Nursing Skills That Impact Healthcare Quality 

There are plenty of skills taught as a part of the programs or nursing courses in Canada. Yet, there are quite a few skills that might not be directly associated with nursing but still impact the profession in so many ways. Let us talk about these skills in brief and discuss how each of them impacts the quality of healthcare from the perspective of nursing. 

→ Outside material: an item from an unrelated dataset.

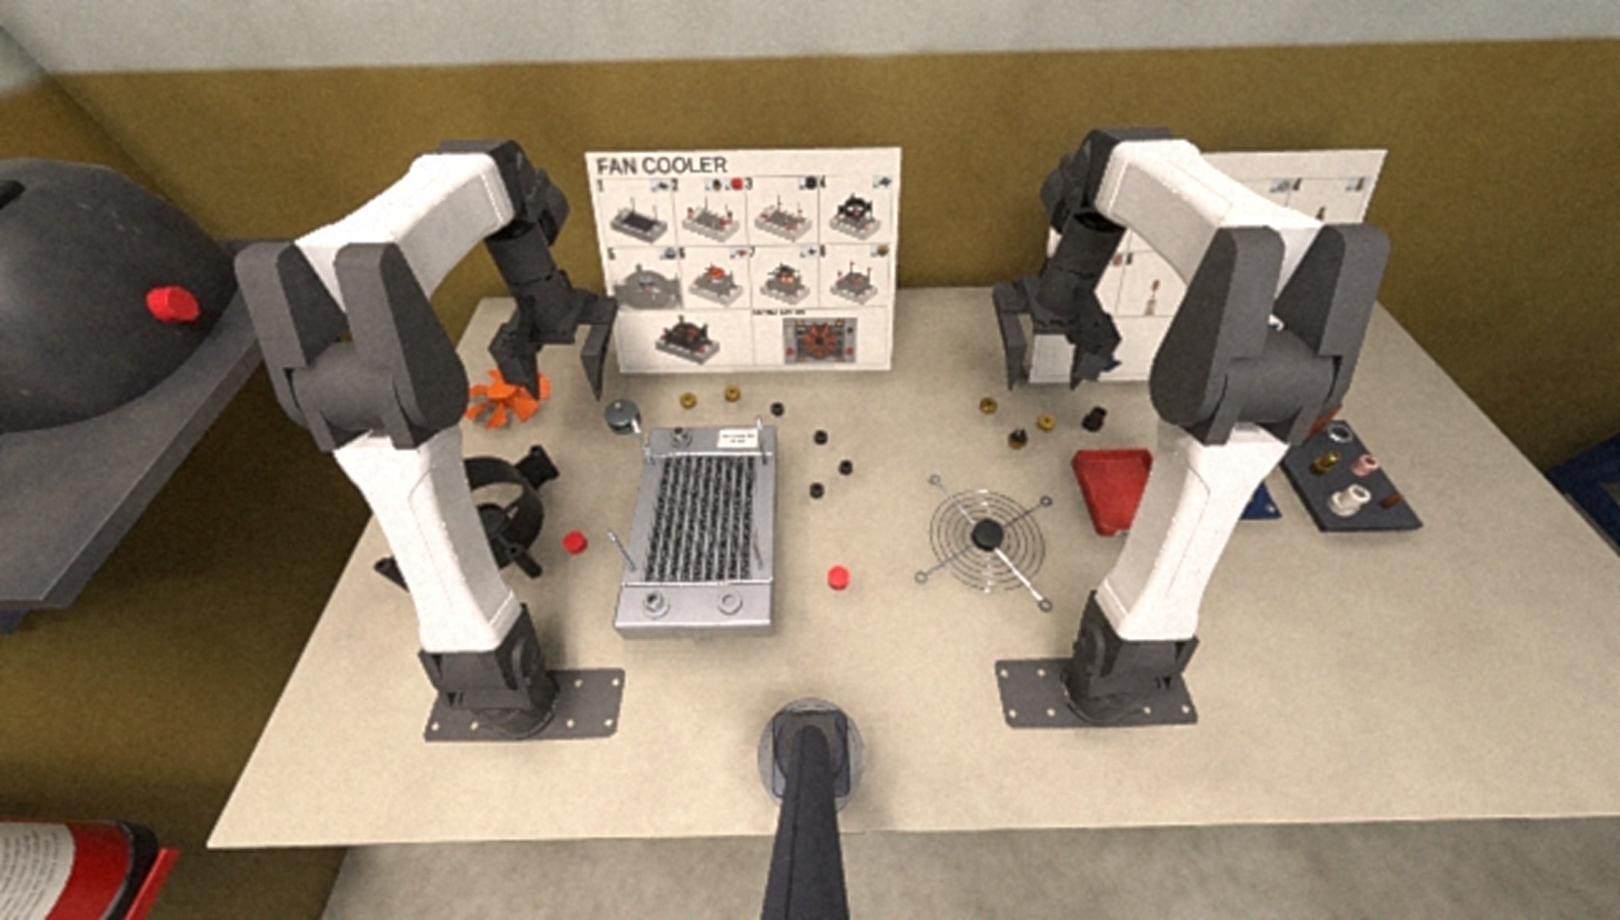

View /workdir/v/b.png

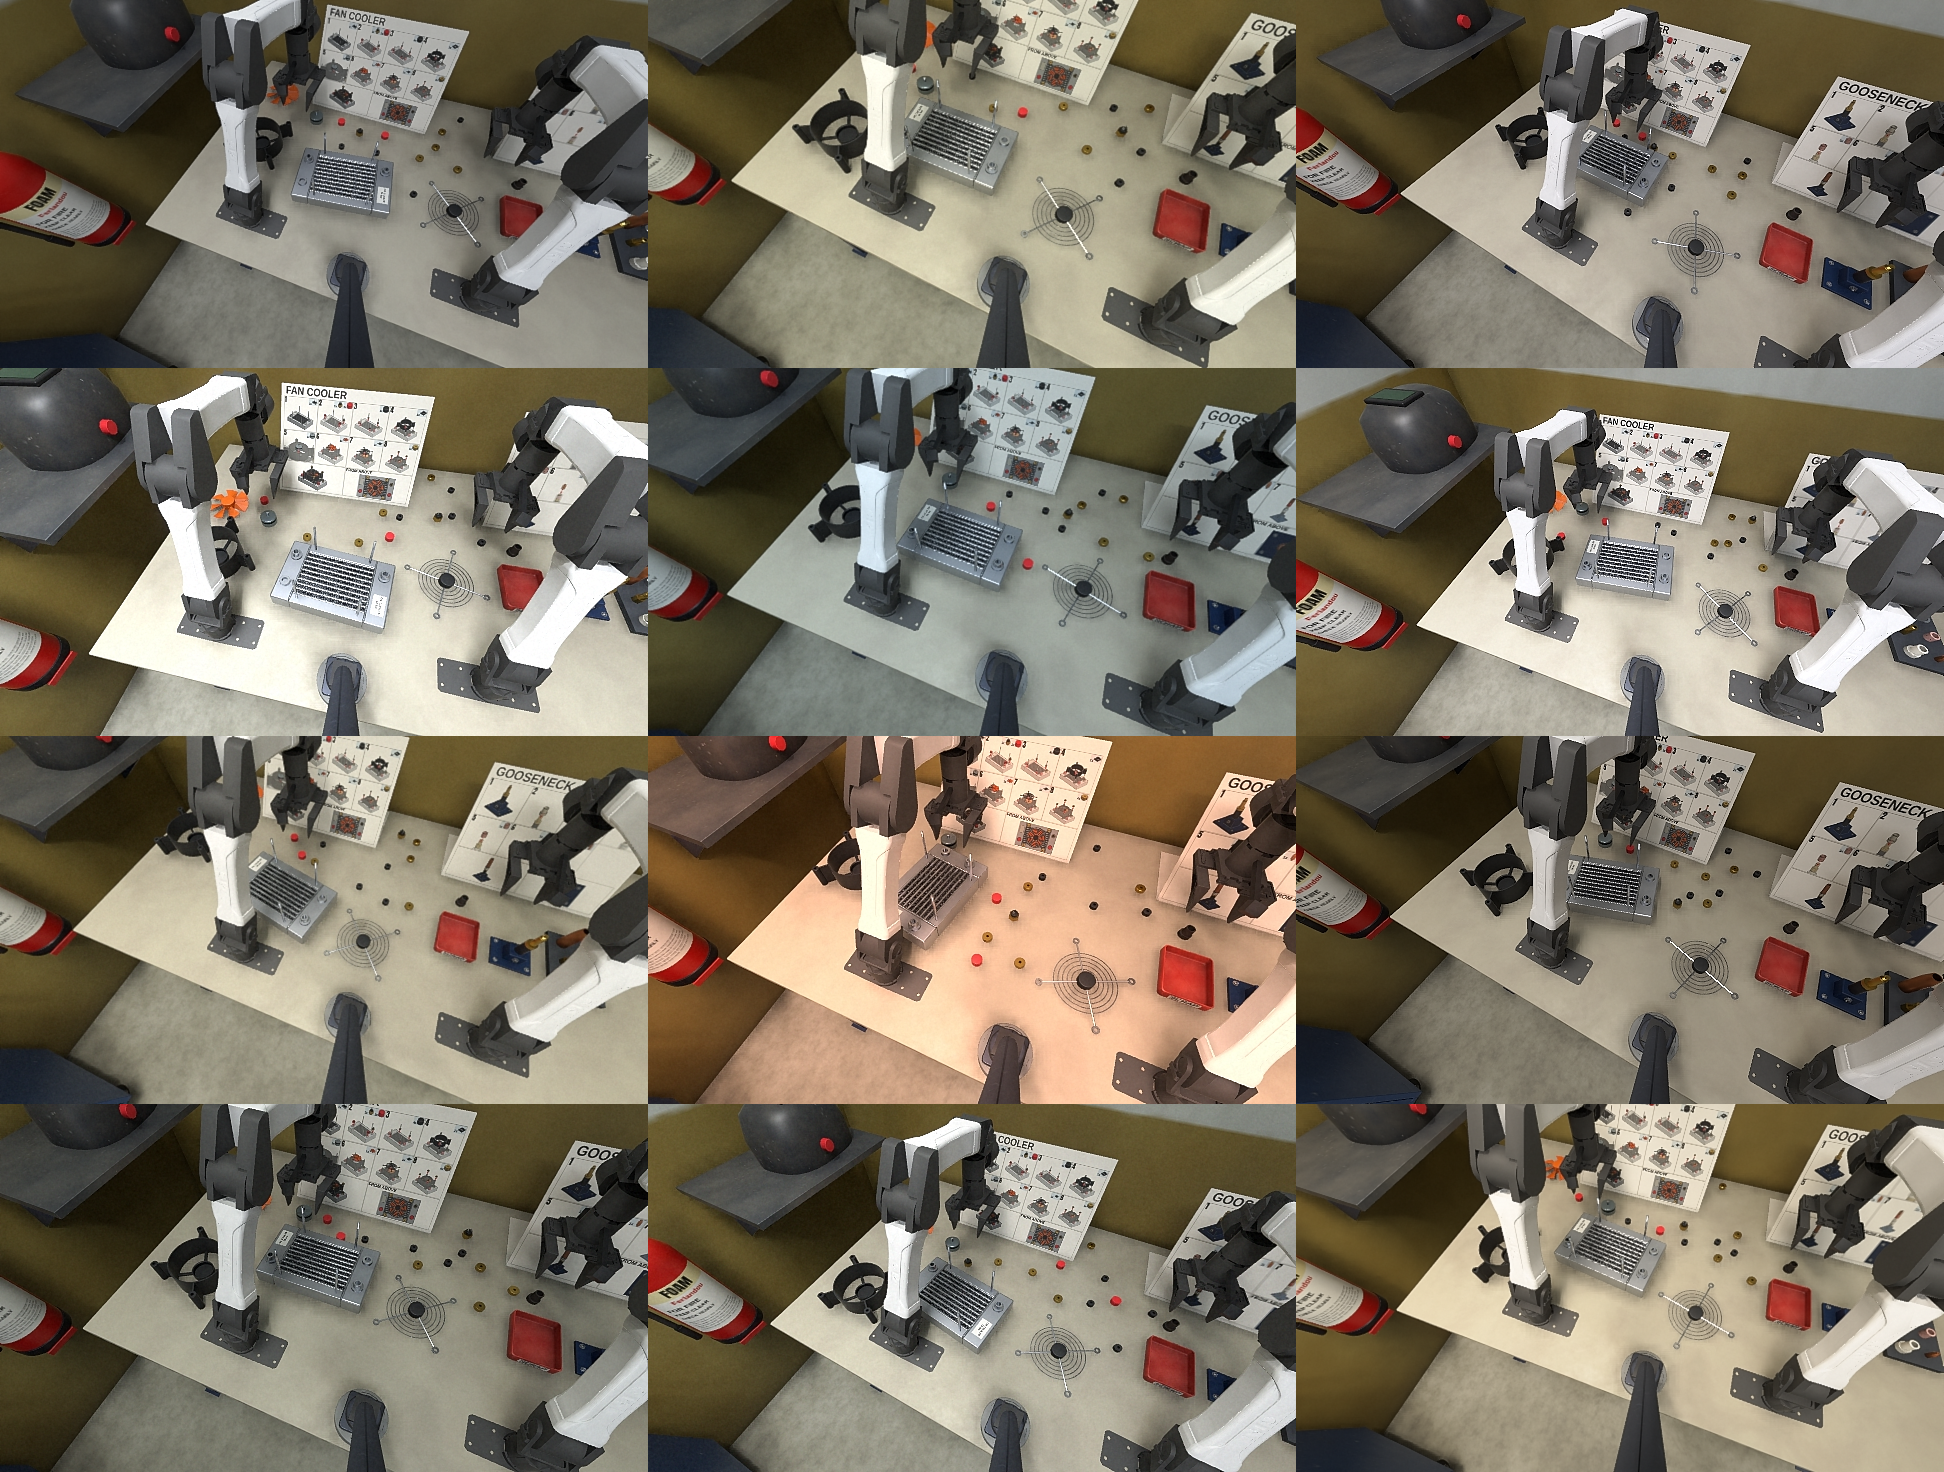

  1. Problem-Solving: The skill of being a problem solver goes a long way in the profession of nursing. It is more like the art of finding answers when there’s scope for none of them. Acquiring and cultivating problem-solving skills is necessary to overcome patient care and system-wide challenges. 
  2. Priority Setting: Jobs for nurses can be quite demanding, yet there needs to be an understanding of priority setting. When there are multiple tasks to be performed, the estimation of performing the most important task first is all about setting priorities. There are many important decisions to be made, but deciding what you’d put first as a nurse makes all the difference. Although this skill is taught as a part of many nursing courses in Canada the concept can at times be unclear until learned by being in an actual professionally run environment.  
  3. Delegation: Jobs for nurses demand delegation on multiple levels. Nurses must realize early in their professional journey that they must not try to handle every duty by themselves but must delegate. Duties associated with patient care must be delegated to maintain and improve the scope of productivity.  Delegation of nursing tasks carries more than one benefit . It helps to free up some time by dividing the work amongst the other team members, thereby resulting in addressing all the issues with less stress and delay. The concept of delegation is often taught as a part of nursing courses in Canada and should be practiced in real-time scenarios as well. 
  4. Interactions & Collaborations: Little do we realize that communication is key to avoiding hard consequences and assumptions. The profession of nursing requires active interactions and collaborations to keep intact the essence of important information about certain patient cases. What nurses are taught as a part of their education and nursing courses in Canada should be implemented in the actual working environments so that the nurses feel confident to freely express themselves to their teams. Collaborations here would state that, wherever required and possible, nurses should collaborate to come together as a team and do the needful for optimal patient care delivery. The more we evolve in terms of encouraging interactions and collaborations, the better nursing work environments will be. 
  5. Decision-Making: A healthcare system works best when there are healthcare professionals with sound critical - thinking skills. They can critically analyze and further give rise to good decision-making. Irrespective of being a nurse, every healthcare professional should be well equipped with quality decision-making abilities. Primarily in nursing, decision-making is put to best use when the nurses are representing a patient and need to address their needs. Exceptional decision-making skills are also recognized when nurses can decide the best possible patient care treatment based on a doctor’s diagnosis and directions. 

 

Conclusion 

A progressive healthcare system is one where nurses, doctors, and all healthcare professionals are well-informed and well-aware of the fact that, together, they can all bring a much-needed difference. The above-stated skills happen to be present and underlying, but more active work on replenishing them can make a big difference in the present as well as the future fate of global healthcare. Efficient leadership, educators, and cooperative staff members are some of the elements that can shape progressive healthcare. Not to forget, it is about time that we work towards achievable goals and uproot the healthcare systems across the world by bringing a wave of change. There’s always a stepping stone to be laid, and it can start from even the small steps that we all take.